Domenico Fossati was a renowned painter and architect, who specialized in decorations for festivals and theatrical scenery. He worked across the Veneto area and in Austria, and together with Jacopo Guarana and Giandomenico Tiepolo, decorated the Palazzo Contarini dal Zaffo in Venice.

The present work appears to have been executed as a stage set for a private theater. It would have been accompanied by a series of smaller designs which progressively opened to reveal the main set. All these elements were subsequently adapted to decorate a gallery in the Count di Pace's palazzo in Udine. The whole ensemble appears to have been dismantled at some point in the early 20th Century and the current whereabouts of the other canvases is not known.

The 18th Century saw an explosion of theater building in Italy: the Filarmonica, Verona, 1729; the Teatro Argentina, Rome, 1732; the first San Carlo, Naples, 1737; the Reggio, Turin, 1740; the Comunale, Bologna, 1763; the Fenice, Venice, 1772; and the Scala, Milan, 1778. Indeed nearly every palazzo featured its own private theater. As theater and opera moved from the public spaces of the city to interior private spaces, the design of stage sets reflected its original context.

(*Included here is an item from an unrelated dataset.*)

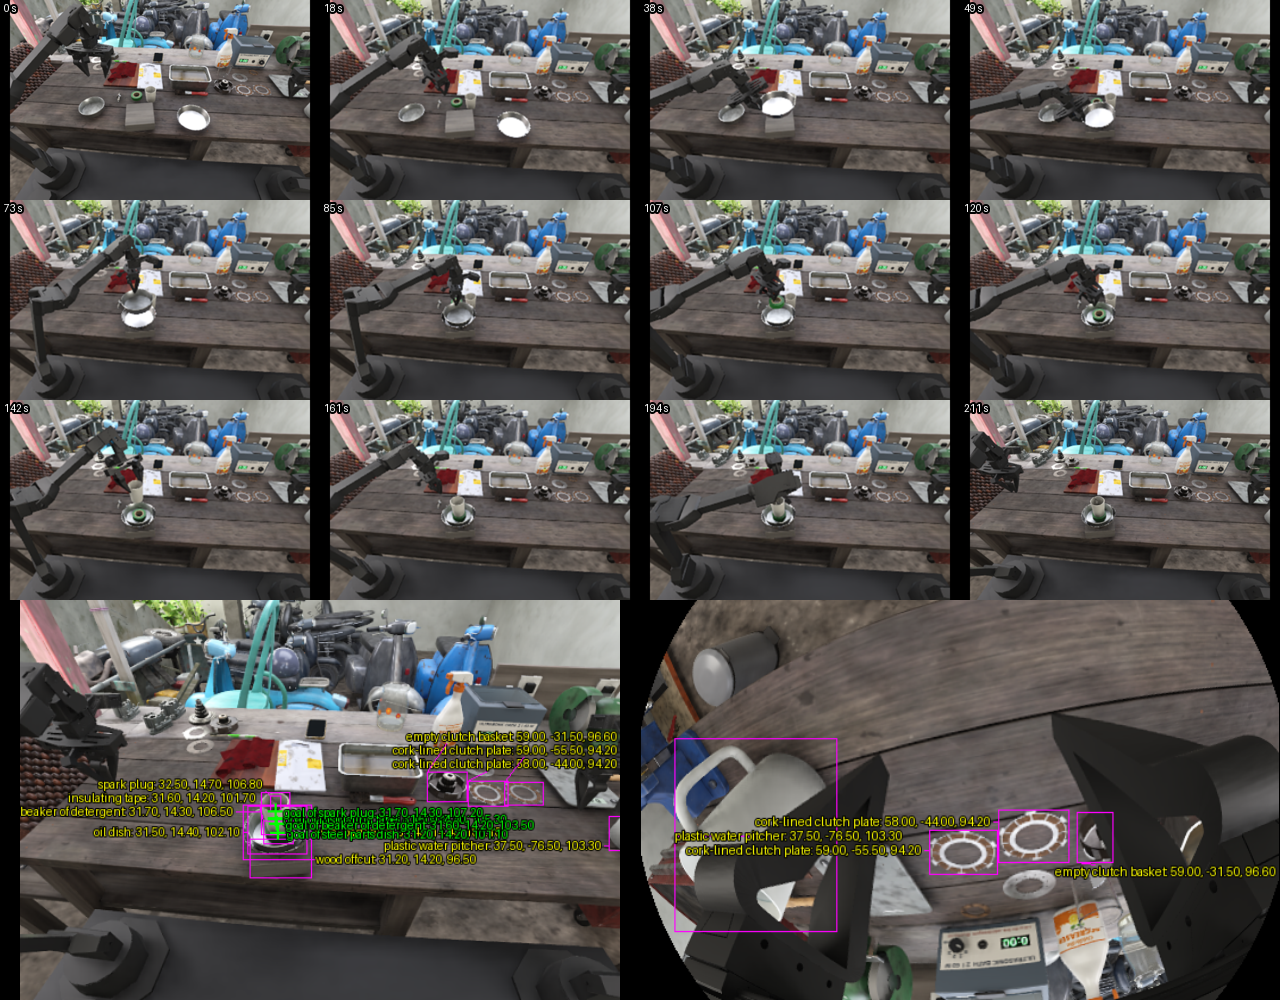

Bernini referred to Rome as the 'gran teatro del mondo' and Fossati conceived this composition as a collage of monuments and statues of the Eternal City. On the sides are two palaces modelled on the Palazzo dei Senatori and the Palazzo dei Conservatori with an equestrian statue, reminiscent of the one of Marcus Aurelius, between them, as they appear in the Piazza del Campidoglio. The fountain of Neptune in the center seems to be based on a 1637 print by Claude Lorrain of a decoration for the festivities which took place in the Piazza di Spagna in honor of Ferdinand III. The statues of Castor and Pollux, known as the Dioscuri and set in the Piazza del Quirinale, stand on top of a colonnade. The facade of the Pantheon is flanked by the round apse of the Basilica of Santa Maria Maggiore, and in the background one can see the Belvedere gardens.

In the courtyard of this miniature Rome, Fossati paints a street scene with children playing, gentlemen talking, dogs running and birds flying. However, to remind us of the artifice of the theater, at the sides, the Gods are observing: Jupiter is ready to strike with his thunderbolt, and Mercury, with his caduceus, to induce sleep.